Spirit's CEO Ted Christie took issue with those comments later Monday and said the airline's board put a "tremendous amount of effort" into reviewing the JetBlue offer. In an interview with CNBC's "Power Lunch," he said JetBlue was "putting misinformation into the market." Spirit is reviewing JetBlue's tender offer.
JetBlue has said acquiring Spirit would give it access to a large fleet of Airbus planes, trained pilots and the ability to better compete against the "Big Four" U.S. airlines that control most of the U.S. market.
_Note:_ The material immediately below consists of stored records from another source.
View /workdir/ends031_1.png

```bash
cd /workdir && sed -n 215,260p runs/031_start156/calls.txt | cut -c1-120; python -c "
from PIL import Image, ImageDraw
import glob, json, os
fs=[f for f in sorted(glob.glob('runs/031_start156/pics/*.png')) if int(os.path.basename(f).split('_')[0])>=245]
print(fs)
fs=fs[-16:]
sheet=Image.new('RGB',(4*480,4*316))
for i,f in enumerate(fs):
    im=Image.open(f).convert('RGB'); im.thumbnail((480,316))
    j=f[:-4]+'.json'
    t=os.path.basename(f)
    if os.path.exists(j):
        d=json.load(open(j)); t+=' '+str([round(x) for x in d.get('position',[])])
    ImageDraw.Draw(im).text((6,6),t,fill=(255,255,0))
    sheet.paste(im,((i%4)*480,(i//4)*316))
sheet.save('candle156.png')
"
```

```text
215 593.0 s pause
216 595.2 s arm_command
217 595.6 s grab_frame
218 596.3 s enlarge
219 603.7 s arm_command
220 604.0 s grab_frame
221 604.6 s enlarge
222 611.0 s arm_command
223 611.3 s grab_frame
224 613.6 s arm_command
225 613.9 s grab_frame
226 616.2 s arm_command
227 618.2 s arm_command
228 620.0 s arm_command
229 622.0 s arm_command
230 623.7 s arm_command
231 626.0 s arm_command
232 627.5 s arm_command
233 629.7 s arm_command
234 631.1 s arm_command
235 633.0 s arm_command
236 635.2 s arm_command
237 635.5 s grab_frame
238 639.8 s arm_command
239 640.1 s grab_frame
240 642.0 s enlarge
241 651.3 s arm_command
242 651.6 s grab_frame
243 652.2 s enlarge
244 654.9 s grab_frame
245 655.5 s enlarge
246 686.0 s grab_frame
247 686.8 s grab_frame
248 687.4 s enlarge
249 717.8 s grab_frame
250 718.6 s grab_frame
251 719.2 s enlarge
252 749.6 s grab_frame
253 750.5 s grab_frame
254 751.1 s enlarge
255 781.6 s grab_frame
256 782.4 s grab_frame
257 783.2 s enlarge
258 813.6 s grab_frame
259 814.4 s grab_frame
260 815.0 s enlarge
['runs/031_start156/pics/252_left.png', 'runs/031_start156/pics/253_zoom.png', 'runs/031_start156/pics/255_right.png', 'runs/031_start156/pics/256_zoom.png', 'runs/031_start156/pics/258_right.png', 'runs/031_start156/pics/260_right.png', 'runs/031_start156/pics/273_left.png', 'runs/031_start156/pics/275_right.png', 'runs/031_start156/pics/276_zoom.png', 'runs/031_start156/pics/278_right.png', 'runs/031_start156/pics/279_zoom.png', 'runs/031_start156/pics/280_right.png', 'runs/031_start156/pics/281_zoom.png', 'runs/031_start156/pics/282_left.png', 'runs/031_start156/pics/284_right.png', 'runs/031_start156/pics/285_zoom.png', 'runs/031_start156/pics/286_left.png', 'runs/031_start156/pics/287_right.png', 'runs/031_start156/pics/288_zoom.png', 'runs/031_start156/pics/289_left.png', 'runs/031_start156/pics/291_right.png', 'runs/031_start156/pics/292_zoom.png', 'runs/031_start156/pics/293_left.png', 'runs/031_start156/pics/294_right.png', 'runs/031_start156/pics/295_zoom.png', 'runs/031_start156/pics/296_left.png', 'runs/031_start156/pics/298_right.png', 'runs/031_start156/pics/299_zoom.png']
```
Spirit and Frontier say a combination of those two discount carriers would allow them to grow and compete more easily.
Either combination for Spirit would create the country's fifth-largest carrier.
Spirit and Frontier operate a similar model of tighter seating, ultra-low fares and fees for everything else, while JetBlue operates as a more full-service airline featuring free Wi-Fi, seat-back TVs and a business class on several routes.
"Despite SAVE and Frontier having slight differences, the operating models between the two are similar enough to drive efficiencies," Jefferies aviation analyst Sheila Kahyaoglu said in a note Monday. "JBLU is a more direct competitor to the legacy network carriers, particularly in the premium markets where network carriers have shifted focus."
She added that Frontier and Spirit would likely expand at the same rate whether they're combined or separate "with the combination only improving operational efficiency and cost efficiencies with scale."
Bill Franke, Frontier's chairman and a longtime budget airline investor, used to be the chairman of Spirit. He left in 2013, and his investment firm Indigo Partners bought Frontier. Franke and Frontier didn't respond to requests for comment Monday.
JetBlue's Hayes suggested that previously-laid plans for Spirit and Frontier to combine were hurting Spirit shareholders.
"The Spirit Board's flat-out rejection of our offer is a troubling sign that they do not have their shareholders' best interests in mind. So, what is the Spirit Board thinking?" Hayes said in his employee note. "Our guess is that there are a lot of historical ties and personal relationships between the controlling shareholder of Frontier and some of the Spirit Board members who agreed to the Frontier deal."
JetBlue at a crossroads
Spirit's rejection of JetBlue's $3.6 billion cash offer it made last month put the New York-based airline at a crossroads. Hayes said a Spirit acquisition would "supercharge" its growth at a time when demand for new narrow-body planes is high and pilots are in short supply.
Spirit earlier this month said it turned down JetBlue's offer because it didn't believe the deal would be approved by regulators. It said part of that rationale was JetBlue's partnership in the Northeast with American Airlines, which the Justice Department sued to block last year. Spirit's CEO earlier said during an earnings call earlier this month said that he has "wondered whether blocking our deal with Frontier is in fact their goal."
American declined to comment.
Spirit further turned down additional terms from JetBlue that might have eased regulatory concerns, including an offer to divest some of Spirit's assets in Florida, New York and Boston. JetBlue also offered to pay a $200 million reverse breakup fee if the deal wasn't approved by regulators on antitrust grounds.
Transportation Secretary Pete Buttigieg declined to comment on the deal Monday and said the DOT would help support any Justice Department analysis of a deal.
"The most important thing is to make sure the American people are served well by a healthy airline sector, and part of a healthy airline sector, part of any healthy sector in our economy, is healthy competition," he said in interview with CNBC's "Squawk Box."
Spirit shares surged more than 13% Monday, while JetBlue's fell more than 6%. Frontier shares ended the day up close to 6%, while the S&P 500 lost 0.4%.